Eur J Med Chem. 2019 Dec 1;183:111692. doi: 10.1016/j.ejmech.2019.111692. Epub 2019 Sep 11.
A novel series of phenothiazine derivatives containing diethanolamine, methoxyethylamine, flavonoids, and a nitric oxide (NO) donor was designed and synthesized for the treatment of breast cancer. Phenothiazine derivatives (l) did not noticeably inhibit the growth of SUM159, MDA-MB-231, MCF-7, and SKBR-3 cells, whereas phenothiazine derivatives (ll) containing the NO donor were more potent or had comparable inhibitory activity to trifluoperazine (TFP) and thioridazine against SUM159, MDA-MB-231, MCF-7, and SKBR-3 cells. Compounds 20a-c and 21a-c showed the strongest activity in SUM159, MDA-MB-231, MCF-7, and SKBR-3 cells, and more potent inhibitory activity than TFP against KG1a cells (IC = 1.63, 2.93, 1.14, 1.78, 2.20, and 1.20 vs. 4.58 μM). Compounds 20a and 21a had lower toxicity than compounds 20b-c and 21b-c, and inhibited colony formation in MCF-7 cells, decreased the formation of mammospheres in SUM159 cells, and inhibited the migration of MDA-MB-231 cells. Compounds 20a and 21a could inhibited pNF-κB-p65 as shown by dual-luciferase reporter assays and western blotting in MDA-MB-231 cells.

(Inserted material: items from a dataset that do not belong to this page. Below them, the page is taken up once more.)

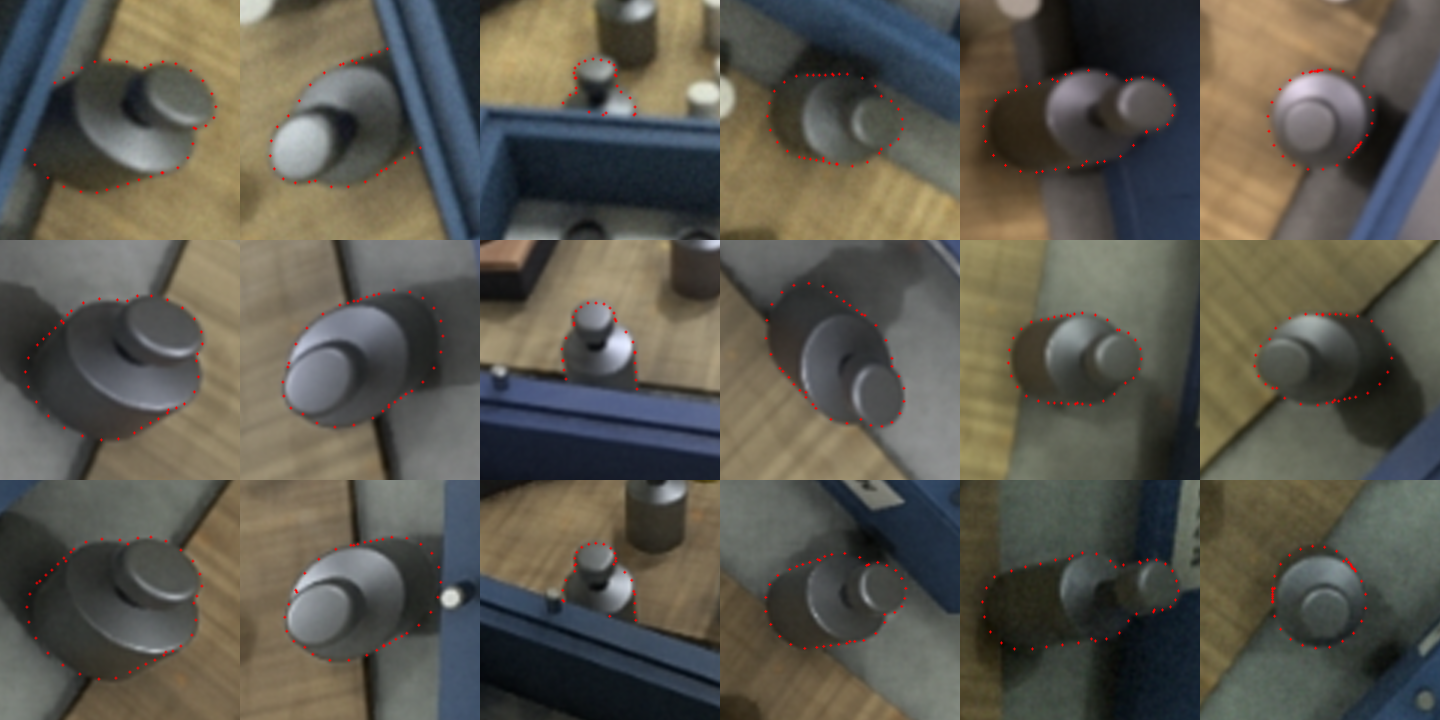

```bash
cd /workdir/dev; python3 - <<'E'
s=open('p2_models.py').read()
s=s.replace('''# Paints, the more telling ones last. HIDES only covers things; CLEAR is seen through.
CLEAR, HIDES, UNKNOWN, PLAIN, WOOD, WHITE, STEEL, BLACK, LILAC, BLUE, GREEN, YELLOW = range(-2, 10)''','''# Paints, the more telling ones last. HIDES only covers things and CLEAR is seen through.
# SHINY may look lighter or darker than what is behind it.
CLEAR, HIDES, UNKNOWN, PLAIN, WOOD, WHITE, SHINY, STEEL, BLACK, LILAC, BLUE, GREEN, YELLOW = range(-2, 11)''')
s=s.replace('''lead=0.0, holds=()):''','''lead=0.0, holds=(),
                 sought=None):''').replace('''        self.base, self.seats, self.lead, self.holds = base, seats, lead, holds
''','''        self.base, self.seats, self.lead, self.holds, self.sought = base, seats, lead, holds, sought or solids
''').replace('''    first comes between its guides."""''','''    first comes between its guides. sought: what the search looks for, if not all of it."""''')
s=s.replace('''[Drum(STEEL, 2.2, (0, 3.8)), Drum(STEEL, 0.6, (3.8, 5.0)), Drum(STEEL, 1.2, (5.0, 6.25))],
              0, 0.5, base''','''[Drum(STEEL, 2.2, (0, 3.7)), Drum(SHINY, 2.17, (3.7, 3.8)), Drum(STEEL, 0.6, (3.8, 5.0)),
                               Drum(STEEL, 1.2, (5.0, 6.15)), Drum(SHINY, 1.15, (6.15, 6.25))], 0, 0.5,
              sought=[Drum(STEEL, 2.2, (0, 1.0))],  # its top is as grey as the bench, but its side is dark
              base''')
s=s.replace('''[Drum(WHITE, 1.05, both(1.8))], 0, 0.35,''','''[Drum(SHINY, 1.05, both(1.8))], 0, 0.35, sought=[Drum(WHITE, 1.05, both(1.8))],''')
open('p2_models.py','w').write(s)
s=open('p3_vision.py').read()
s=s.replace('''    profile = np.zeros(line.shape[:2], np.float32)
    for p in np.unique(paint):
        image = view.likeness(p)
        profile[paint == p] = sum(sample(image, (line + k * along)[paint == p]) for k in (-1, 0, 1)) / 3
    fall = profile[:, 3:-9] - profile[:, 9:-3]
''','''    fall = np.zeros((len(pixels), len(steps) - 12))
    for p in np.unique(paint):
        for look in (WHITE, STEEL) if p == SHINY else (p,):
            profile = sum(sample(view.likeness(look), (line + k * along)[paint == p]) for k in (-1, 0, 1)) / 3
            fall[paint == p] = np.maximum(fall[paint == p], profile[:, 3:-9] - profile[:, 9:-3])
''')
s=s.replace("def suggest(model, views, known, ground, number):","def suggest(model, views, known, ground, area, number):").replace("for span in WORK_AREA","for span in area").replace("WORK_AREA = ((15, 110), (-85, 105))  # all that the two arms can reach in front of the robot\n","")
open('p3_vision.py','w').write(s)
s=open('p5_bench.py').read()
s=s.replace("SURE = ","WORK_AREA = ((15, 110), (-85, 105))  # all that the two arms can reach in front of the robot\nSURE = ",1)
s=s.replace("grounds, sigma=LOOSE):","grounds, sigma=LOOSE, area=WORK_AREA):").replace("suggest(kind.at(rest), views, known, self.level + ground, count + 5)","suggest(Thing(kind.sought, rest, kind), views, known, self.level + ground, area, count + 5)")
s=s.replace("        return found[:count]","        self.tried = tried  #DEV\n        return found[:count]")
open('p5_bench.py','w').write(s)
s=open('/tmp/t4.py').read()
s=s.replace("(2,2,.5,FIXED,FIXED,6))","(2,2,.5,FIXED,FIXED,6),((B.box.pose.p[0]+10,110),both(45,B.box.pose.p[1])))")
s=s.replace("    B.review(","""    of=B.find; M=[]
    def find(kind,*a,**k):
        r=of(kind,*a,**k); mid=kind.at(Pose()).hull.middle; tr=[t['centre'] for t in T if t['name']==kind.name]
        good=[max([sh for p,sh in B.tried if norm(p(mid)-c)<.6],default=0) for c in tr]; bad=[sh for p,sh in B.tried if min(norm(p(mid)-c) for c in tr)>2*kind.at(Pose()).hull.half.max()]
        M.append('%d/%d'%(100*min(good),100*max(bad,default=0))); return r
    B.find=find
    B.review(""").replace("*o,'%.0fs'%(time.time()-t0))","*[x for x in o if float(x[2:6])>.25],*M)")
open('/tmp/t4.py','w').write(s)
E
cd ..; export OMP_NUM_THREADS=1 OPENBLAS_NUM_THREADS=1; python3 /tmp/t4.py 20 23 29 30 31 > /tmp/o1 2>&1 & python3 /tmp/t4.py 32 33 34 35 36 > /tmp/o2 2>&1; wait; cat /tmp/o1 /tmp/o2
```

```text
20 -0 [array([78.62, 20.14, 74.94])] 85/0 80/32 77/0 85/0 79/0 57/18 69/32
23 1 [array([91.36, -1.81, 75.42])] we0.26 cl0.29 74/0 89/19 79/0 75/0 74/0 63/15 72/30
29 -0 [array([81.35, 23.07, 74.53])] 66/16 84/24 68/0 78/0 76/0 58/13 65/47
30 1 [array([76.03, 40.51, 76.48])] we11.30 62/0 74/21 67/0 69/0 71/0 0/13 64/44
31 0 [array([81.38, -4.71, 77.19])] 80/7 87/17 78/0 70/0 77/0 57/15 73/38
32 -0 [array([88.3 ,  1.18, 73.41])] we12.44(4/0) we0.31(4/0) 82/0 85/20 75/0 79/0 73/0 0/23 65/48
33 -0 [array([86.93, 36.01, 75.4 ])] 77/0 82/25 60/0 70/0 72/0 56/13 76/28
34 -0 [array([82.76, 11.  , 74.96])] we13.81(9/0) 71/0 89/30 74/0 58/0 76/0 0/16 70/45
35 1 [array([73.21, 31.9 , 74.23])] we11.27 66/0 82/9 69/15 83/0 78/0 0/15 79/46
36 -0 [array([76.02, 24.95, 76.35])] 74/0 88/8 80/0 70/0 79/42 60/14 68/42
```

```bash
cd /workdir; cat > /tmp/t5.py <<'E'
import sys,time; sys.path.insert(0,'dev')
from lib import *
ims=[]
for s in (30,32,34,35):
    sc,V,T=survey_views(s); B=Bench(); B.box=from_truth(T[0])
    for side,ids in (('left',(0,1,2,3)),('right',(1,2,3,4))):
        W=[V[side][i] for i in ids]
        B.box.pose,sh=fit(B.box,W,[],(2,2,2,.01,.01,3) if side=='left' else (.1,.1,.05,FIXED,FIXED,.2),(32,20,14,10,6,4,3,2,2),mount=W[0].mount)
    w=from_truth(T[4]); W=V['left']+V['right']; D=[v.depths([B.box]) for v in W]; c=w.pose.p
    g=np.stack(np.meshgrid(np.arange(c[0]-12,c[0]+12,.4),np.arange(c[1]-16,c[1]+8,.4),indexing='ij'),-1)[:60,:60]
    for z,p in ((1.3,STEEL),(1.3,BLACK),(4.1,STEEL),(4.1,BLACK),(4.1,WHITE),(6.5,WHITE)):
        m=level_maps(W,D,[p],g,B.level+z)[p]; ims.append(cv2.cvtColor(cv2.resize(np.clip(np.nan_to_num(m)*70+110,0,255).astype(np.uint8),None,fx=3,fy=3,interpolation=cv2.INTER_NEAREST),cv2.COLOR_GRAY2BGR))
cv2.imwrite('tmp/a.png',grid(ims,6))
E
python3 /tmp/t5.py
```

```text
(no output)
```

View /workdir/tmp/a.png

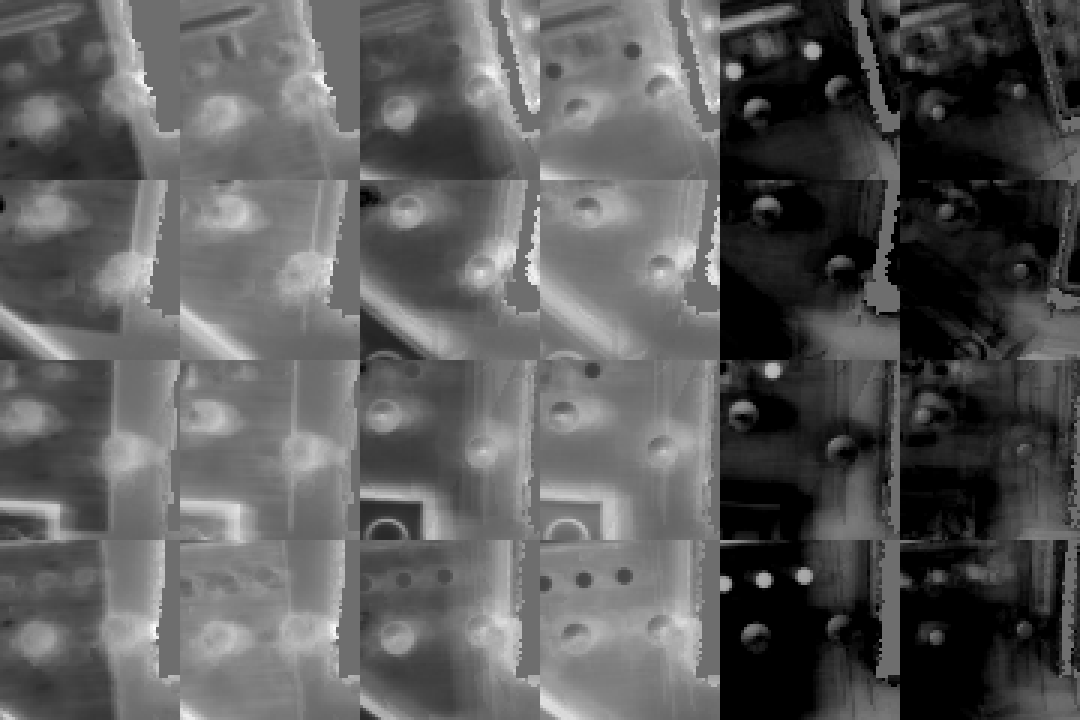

设计并合成了一系列新型含二乙醇胺、甲氧基乙胺、黄酮和一氧化氮(NO)供体的吩噻嗪衍生物,用于治疗乳腺癌。吩噻嗪衍生物(l)对 SUM159、MDA-MB-231、MCF-7 和 SKBR-3 细胞的生长没有明显抑制作用,而含 NO 供体的吩噻嗪衍生物(ll)对 SUM159、MDA-MB-231、MCF-7 和 SKBR-3 细胞的抑制活性更强或与三氟拉嗪(TFP)和噻吨嗪相当。化合物 20a-c 和 21a-c 在 SUM159、MDA-MB-231、MCF-7 和 SKBR-3 细胞中表现出最强的活性,对 KG1a 细胞的抑制活性比 TFP 更强(IC=1.63、2.93、1.14、1.78、2.20 和 1.20 vs. 4.58 μM)。化合物 20a 和 21a 的毒性低于化合物 20b-c 和 21b-c,并且抑制 MCF-7 细胞集落形成,减少 SUM159 细胞中类球体的形成,抑制 MDA-MB-231 细胞迁移。化合物 20a 和 21a 可以通过 MDA-MB-231 细胞中的双荧光素酶报告基因检测和 Western blot 显示抑制 pNF-κB-p65。